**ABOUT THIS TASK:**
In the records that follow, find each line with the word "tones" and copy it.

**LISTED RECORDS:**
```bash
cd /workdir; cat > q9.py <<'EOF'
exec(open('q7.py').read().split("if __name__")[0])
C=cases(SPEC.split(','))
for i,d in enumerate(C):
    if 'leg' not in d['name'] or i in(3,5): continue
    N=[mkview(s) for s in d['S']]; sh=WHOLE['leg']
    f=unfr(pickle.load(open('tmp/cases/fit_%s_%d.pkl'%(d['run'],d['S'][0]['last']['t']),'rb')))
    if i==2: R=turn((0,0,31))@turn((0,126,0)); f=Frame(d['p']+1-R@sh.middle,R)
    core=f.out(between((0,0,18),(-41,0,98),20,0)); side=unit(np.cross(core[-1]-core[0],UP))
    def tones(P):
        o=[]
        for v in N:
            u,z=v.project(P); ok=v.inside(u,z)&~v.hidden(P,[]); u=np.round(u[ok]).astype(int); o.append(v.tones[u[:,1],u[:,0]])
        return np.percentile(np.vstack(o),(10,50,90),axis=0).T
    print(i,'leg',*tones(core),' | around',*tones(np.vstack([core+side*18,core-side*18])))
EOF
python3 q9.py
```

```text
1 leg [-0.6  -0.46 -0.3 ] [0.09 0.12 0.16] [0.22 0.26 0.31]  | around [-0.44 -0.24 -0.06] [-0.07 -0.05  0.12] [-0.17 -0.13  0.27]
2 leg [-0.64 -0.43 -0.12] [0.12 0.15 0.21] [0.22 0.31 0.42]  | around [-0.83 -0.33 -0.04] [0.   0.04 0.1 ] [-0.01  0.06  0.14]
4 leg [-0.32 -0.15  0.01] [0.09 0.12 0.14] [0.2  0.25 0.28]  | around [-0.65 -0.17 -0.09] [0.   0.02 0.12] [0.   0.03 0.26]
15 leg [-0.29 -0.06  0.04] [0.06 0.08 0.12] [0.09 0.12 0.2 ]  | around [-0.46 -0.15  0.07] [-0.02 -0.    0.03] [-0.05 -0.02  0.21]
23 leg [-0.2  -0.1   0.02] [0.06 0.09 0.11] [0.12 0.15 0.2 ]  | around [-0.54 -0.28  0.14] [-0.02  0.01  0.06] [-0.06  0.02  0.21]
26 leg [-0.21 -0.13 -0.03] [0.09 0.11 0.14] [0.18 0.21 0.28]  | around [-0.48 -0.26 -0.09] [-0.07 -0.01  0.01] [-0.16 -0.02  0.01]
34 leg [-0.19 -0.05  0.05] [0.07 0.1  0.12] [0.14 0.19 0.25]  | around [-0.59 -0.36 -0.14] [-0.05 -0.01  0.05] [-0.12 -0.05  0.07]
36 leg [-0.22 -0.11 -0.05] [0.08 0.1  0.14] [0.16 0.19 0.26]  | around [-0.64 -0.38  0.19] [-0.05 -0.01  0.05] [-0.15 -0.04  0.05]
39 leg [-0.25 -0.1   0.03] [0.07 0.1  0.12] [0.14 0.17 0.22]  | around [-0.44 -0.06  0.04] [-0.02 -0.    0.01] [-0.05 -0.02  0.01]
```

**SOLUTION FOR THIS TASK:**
    def tones(P):
            u,z=v.project(P); ok=v.inside(u,z)&~v.hidden(P,[]); u=np.round(u[ok]).astype(int); o.append(v.tones[u[:,1],u[:,0]])
    print(i,'leg',*tones(core),' | around',*tones(np.vstack([core+side*18,core-side*18])))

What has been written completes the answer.